Analgesic Effect Between TAP Block and Continuous Wound Infusion in Abdominoplasty Surgery

Not Applicable

• Conditions: Surgery of Abdominoplasty With Flank Liposuction
• Interventions: Procedure: Transverse abdominal plan block; Procedure: Continuous wound infusion

• Registration Number: NCT01862354
• Lead Sponsor: University of Liege

Brief Summary

The purpose of this randomized controlled study is to compare the postoperative analgesic effect of a continuous wound infusion of local anesthetics and a sole transverse abdominal plan (TAP) regional block in the surgery of Abdominoplasty Combined With Flank Liposuction.
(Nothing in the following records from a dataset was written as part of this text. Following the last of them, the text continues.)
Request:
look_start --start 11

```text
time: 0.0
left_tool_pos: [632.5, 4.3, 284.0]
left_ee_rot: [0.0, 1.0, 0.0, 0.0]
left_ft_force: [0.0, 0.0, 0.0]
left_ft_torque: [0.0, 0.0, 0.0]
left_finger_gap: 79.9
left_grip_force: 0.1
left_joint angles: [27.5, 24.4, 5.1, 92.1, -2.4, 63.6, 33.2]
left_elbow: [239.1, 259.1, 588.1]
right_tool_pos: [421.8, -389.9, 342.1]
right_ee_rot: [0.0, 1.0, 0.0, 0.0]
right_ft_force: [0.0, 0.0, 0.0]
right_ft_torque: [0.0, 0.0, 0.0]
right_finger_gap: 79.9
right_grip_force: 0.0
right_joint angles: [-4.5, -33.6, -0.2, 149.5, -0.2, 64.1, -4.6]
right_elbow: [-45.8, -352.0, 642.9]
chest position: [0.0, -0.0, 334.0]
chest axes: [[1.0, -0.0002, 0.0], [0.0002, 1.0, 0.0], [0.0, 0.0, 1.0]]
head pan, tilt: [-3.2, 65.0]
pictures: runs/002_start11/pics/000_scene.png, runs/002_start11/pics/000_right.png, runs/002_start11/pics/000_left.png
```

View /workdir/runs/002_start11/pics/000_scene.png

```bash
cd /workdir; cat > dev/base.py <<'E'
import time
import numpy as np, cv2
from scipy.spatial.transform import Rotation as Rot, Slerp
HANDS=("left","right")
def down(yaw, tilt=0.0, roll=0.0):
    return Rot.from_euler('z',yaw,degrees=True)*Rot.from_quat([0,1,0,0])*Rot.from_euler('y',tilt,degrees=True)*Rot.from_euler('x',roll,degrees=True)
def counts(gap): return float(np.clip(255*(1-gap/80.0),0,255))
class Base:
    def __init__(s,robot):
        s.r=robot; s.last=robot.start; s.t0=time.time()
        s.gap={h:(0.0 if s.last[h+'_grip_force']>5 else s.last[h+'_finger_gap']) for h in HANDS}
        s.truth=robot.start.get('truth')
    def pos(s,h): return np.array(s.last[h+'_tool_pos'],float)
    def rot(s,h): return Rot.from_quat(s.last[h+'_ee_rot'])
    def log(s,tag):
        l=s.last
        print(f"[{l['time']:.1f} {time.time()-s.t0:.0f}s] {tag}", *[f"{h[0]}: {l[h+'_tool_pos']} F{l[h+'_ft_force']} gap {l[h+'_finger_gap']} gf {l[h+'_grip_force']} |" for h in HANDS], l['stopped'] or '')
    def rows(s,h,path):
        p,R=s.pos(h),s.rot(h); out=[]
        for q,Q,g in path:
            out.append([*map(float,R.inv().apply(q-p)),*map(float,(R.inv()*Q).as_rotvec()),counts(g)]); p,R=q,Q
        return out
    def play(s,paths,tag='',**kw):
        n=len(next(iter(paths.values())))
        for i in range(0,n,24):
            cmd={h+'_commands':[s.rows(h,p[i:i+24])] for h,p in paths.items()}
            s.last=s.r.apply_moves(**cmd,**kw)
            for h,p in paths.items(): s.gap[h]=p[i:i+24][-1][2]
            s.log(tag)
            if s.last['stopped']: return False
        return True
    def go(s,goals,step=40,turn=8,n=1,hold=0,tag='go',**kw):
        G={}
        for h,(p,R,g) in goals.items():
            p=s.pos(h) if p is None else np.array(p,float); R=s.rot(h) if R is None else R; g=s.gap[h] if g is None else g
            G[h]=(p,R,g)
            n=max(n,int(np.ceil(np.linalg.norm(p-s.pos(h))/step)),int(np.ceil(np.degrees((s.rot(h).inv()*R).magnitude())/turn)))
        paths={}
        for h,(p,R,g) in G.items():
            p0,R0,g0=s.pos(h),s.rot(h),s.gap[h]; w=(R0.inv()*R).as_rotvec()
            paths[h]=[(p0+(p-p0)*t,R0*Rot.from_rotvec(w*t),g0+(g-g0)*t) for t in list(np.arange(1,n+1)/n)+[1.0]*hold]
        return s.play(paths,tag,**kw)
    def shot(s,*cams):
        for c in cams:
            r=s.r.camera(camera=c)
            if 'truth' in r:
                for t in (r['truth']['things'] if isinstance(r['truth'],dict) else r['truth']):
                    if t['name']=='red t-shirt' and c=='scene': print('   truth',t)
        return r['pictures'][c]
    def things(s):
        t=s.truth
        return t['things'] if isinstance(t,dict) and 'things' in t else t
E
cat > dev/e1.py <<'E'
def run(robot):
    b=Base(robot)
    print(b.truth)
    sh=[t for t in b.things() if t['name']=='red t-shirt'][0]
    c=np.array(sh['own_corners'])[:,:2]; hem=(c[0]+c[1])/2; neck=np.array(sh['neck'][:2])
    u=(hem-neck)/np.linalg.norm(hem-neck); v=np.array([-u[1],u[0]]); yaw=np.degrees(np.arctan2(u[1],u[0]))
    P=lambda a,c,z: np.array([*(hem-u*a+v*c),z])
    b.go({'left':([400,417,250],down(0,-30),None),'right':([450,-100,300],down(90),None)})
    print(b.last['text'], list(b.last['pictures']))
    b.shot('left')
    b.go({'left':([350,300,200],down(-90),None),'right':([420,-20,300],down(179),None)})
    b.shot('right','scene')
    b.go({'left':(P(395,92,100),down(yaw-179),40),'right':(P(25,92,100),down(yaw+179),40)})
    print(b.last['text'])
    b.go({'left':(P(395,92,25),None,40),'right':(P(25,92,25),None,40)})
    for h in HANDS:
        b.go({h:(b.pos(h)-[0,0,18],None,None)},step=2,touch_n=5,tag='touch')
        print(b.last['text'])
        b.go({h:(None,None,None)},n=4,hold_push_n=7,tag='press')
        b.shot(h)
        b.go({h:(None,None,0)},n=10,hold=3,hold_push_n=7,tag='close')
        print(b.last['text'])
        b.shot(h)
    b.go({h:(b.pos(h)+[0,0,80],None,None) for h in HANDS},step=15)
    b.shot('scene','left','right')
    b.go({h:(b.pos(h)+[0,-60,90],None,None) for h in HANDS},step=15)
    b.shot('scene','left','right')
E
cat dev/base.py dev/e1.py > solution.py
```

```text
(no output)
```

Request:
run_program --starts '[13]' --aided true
Local anesthetics products used are ropivacaine combined with clonidine. Similar amount of local anesthetics and clonidine are used.

Detailed Description

In a first group, patients receive, after induction of anaesthesia and before surgery, a TAP block (transverse abdominal plan block) with 3mg/kg Ropivacaine 0.5% (maximum 200 mg) and 150 microg Clonidine.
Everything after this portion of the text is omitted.